Bitcoin price demonstrated a sharp drop on Friday after the central bank of China warned users of the threats associated with the investment in digital currency.

The value of bitcoin fell sharply on Friday, following a bull run started last month. The price fluctuation is explained by the government’s plans to impose stricter rules for bitcoin exchanges.

On January 5, the People’s Bank of China (PBOC) released two notices, which said that bitcoin is not a currency and that investors should be aware of all the risks that come with cryptocurrency trading. The notices provoked rumors that the government may tighten control over Chinese exchanges, which handle the majority of the world’s overall bitcoin trading volume.

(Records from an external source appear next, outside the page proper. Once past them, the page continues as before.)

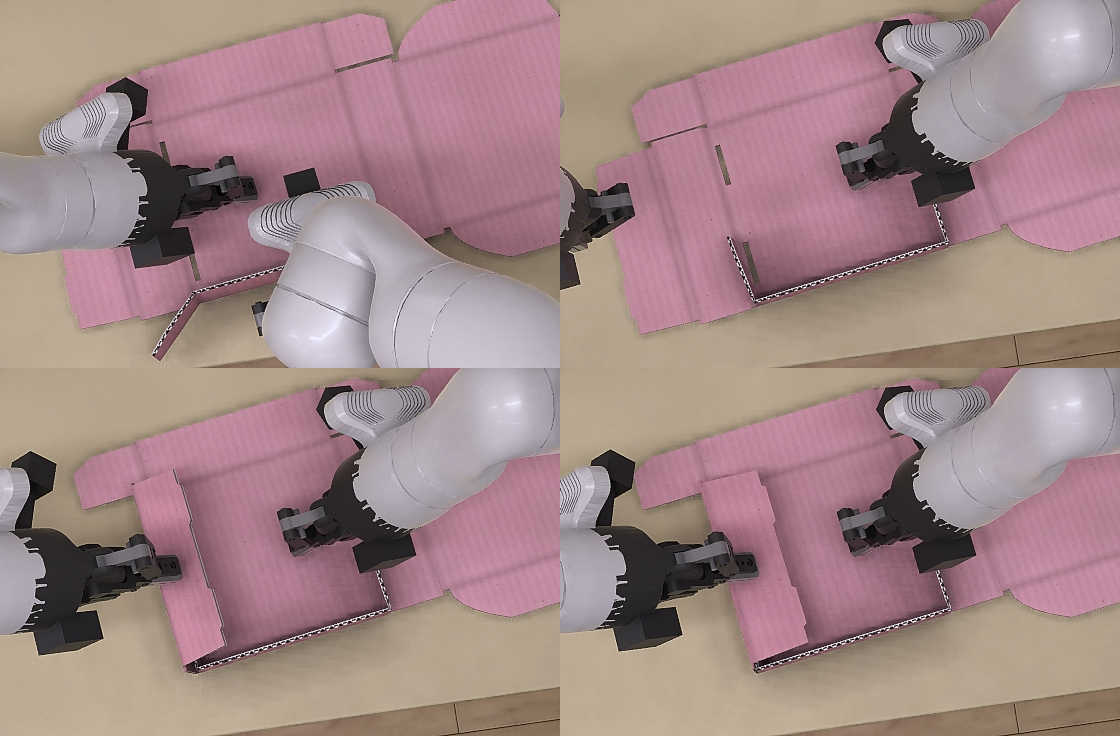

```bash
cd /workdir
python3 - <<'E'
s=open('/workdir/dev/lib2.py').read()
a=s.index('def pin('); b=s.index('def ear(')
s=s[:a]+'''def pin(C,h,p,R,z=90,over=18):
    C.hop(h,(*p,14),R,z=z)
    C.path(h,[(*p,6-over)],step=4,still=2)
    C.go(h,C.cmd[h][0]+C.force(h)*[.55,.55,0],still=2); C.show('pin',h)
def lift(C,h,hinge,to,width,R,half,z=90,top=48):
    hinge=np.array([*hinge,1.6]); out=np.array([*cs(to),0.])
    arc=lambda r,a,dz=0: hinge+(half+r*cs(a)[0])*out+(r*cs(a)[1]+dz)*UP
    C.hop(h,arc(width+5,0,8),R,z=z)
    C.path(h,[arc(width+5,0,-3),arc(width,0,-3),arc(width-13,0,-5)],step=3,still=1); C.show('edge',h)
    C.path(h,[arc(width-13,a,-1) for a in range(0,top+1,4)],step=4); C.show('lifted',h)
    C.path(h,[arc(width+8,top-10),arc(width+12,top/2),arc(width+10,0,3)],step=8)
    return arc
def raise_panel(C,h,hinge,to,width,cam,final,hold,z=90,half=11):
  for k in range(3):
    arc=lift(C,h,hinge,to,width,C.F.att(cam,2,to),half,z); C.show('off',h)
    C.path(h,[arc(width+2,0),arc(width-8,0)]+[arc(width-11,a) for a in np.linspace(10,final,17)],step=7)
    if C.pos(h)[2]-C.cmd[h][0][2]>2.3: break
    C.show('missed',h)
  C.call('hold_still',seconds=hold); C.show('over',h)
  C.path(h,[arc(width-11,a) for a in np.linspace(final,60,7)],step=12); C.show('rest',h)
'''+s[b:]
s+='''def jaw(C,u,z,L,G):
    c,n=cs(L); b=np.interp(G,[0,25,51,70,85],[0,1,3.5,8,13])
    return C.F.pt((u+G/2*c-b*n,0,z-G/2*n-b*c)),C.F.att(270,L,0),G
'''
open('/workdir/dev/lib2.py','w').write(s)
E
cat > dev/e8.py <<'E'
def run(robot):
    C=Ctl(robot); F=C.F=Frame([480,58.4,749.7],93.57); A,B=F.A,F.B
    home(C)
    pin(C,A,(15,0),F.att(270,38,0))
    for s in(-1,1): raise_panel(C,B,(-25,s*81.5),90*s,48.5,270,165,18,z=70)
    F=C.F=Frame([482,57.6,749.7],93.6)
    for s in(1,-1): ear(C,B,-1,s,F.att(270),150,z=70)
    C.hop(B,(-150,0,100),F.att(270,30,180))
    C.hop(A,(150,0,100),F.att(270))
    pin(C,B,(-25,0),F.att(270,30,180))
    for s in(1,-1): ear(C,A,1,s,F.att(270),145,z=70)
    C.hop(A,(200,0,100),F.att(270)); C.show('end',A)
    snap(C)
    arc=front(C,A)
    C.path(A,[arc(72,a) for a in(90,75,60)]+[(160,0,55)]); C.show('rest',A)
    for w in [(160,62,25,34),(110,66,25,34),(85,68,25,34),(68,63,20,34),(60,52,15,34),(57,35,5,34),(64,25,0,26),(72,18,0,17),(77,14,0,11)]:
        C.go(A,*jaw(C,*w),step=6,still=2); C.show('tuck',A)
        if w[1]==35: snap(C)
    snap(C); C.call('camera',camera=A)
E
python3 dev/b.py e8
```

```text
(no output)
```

Before issuing the statement, the bank met with representatives of main Chinese digital currency exchanges, including BTCC and OKCoin, to remind them of bitcoin risks and urged them “to carry out self-examination” to ensure everything complies with the law. The similar notice was released in 2013, when bitcoin growth induced China to tighten regulation of the digital currency.

In view of the recent price upturn, some believed that bitcoin could become a great option to avoid the capital controls in China. The central bank wants to expand its control over capital outflows and slow the depreciation of the national currency, which decreased by 7% against the US dollar last year.

CEO of BTCC, Bobby Lee, told Reuters that he had not received direct demand from the PBOC to check Chinese capital outflows. “No. Not as of yet… Nothing verbal or written to us,” he said.

Meantime, he noted it could be a few years yet before Chinese central bank regulates the digital currency, adding that there are still two or three years until bitcoin is regulated in China.

Samson Mow, BTCC’s chief operating officer, said the company regularly meets with the central bank to ensure it acts in accordance with the government’s regulations.

Star Xu, the founder and CEO of OKCoin, commented: “The industry can benefit from balanced, risk-based regulation and/or oversight, and we look forward to further constructive discussions with the regulators and industry participants.”

Huobi’s chief operating officer, Zhu Jiawei, told Reuters that Huobi plans to collaborate with other bitcoin companies to form an alliance and rules to self-govern the cryptourrency sector.

When asked if it is possible to purchase bitcoin with yuan and sell it abroad in exchange for a foreign currency, Lee said not many people are doing that because of the high price.

Digital currency is being sold at a premium in its value in yuan. Moreover, trading between the 100,000 yuan and the 1 million yuan range would affect bitcoin spot prices and transaction rates.

“For that range, you’re not going to be able to do it at a good rate. You’re going to lose 10% of your money. Maybe the individual household might buy 20,000 more dollars worth of bitcoin than their $50,000 (forex) quota, but that’s a drop in the bucket,” he said.